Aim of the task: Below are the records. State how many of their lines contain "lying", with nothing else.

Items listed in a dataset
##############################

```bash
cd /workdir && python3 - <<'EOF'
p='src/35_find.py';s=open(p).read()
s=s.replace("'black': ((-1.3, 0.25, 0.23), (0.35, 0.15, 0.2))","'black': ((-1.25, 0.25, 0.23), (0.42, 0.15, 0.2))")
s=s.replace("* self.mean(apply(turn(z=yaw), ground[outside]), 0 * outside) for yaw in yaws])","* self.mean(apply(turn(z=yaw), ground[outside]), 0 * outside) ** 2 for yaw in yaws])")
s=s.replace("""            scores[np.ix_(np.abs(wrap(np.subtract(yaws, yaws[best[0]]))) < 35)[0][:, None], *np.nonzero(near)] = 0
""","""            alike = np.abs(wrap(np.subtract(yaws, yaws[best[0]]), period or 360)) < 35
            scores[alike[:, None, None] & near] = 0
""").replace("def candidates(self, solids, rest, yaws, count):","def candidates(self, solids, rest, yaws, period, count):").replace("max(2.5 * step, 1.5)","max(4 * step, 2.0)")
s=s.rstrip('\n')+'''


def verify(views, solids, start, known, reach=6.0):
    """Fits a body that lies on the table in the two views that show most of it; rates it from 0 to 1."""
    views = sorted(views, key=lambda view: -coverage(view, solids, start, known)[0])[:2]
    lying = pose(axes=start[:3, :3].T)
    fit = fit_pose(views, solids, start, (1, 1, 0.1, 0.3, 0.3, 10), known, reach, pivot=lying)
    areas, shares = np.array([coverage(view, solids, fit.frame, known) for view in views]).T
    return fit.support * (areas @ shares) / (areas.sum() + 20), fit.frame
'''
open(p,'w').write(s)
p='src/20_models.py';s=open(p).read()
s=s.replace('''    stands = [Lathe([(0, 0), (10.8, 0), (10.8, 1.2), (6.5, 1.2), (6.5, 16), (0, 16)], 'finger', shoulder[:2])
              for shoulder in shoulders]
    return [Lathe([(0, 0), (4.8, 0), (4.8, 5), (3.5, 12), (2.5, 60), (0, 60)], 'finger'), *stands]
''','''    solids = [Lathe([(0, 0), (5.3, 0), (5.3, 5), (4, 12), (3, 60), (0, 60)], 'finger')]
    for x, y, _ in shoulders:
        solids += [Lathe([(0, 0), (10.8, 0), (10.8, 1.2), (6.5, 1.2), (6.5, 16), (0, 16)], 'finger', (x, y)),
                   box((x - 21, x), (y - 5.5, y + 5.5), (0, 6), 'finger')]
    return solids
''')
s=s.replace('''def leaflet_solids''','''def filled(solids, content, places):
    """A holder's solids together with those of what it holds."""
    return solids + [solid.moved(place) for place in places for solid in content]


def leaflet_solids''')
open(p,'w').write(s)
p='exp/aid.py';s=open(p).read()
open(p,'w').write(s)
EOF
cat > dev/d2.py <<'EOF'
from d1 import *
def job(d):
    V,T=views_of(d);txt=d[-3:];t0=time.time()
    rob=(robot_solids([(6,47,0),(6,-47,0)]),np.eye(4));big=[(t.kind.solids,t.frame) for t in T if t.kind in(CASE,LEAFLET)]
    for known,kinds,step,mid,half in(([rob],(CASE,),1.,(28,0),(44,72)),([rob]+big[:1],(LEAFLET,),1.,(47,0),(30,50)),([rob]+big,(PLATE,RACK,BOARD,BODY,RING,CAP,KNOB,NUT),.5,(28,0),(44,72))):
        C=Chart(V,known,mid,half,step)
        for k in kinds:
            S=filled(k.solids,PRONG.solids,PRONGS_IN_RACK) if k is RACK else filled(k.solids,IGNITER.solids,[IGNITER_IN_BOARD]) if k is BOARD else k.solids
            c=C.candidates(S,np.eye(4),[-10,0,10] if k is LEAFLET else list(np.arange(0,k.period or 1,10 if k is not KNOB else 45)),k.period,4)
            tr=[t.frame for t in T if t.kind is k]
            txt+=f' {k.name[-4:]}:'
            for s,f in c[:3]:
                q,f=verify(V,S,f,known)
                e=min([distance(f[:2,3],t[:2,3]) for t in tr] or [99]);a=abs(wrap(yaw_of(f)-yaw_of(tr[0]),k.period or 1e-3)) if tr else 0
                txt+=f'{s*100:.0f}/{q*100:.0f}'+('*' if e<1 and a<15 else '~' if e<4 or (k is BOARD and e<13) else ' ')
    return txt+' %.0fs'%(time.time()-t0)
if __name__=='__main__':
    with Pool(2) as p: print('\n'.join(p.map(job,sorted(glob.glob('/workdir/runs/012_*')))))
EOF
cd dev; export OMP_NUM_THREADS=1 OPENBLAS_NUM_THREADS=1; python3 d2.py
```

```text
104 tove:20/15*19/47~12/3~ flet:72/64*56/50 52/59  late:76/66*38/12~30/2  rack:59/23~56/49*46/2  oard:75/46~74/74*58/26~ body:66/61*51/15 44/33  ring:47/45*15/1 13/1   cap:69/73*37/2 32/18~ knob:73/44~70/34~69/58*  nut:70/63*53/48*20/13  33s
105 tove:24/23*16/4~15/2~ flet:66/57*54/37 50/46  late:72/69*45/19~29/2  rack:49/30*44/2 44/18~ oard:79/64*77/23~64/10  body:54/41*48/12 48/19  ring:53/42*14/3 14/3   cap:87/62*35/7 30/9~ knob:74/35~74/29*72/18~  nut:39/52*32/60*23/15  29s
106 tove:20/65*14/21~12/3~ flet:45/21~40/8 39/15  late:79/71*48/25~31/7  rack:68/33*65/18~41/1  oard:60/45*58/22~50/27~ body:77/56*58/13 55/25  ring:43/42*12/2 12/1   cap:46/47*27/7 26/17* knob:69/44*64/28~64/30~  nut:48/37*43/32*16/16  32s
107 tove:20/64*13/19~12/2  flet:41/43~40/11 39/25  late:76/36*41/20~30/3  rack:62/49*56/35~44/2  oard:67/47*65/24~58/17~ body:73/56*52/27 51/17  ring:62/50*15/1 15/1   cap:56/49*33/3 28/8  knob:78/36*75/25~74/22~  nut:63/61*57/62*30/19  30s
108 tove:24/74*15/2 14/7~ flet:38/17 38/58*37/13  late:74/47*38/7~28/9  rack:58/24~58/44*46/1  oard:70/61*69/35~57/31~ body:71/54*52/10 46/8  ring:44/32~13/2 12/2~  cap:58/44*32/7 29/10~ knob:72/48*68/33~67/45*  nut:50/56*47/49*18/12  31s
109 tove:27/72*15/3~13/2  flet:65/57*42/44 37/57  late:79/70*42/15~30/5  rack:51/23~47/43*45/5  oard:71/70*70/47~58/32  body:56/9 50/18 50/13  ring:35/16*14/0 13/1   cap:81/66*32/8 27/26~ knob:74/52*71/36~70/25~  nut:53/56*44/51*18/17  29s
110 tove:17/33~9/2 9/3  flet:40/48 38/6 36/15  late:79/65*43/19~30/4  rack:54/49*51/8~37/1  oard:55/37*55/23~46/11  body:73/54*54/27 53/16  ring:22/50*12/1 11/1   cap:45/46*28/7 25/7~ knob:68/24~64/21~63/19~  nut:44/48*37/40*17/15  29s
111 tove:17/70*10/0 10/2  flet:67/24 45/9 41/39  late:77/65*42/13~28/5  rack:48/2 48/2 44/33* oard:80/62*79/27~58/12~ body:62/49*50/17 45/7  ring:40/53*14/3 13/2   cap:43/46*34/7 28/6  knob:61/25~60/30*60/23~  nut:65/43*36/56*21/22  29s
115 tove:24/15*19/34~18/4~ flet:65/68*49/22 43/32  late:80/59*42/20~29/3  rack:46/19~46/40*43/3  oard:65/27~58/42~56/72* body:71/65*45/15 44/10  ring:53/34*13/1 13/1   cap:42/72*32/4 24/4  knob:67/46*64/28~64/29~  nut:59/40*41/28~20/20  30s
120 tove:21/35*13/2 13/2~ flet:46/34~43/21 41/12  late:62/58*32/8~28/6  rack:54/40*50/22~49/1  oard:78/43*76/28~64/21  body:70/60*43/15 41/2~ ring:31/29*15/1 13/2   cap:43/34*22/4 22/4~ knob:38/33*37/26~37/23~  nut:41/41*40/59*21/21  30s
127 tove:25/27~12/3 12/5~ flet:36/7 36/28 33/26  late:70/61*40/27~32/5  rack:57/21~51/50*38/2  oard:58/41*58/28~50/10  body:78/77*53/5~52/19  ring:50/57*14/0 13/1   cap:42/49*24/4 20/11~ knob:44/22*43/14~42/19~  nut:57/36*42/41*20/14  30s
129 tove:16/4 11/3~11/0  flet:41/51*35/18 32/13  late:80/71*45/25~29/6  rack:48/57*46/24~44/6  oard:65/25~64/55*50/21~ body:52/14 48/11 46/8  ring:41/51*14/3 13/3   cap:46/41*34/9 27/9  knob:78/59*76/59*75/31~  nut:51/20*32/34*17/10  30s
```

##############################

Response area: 2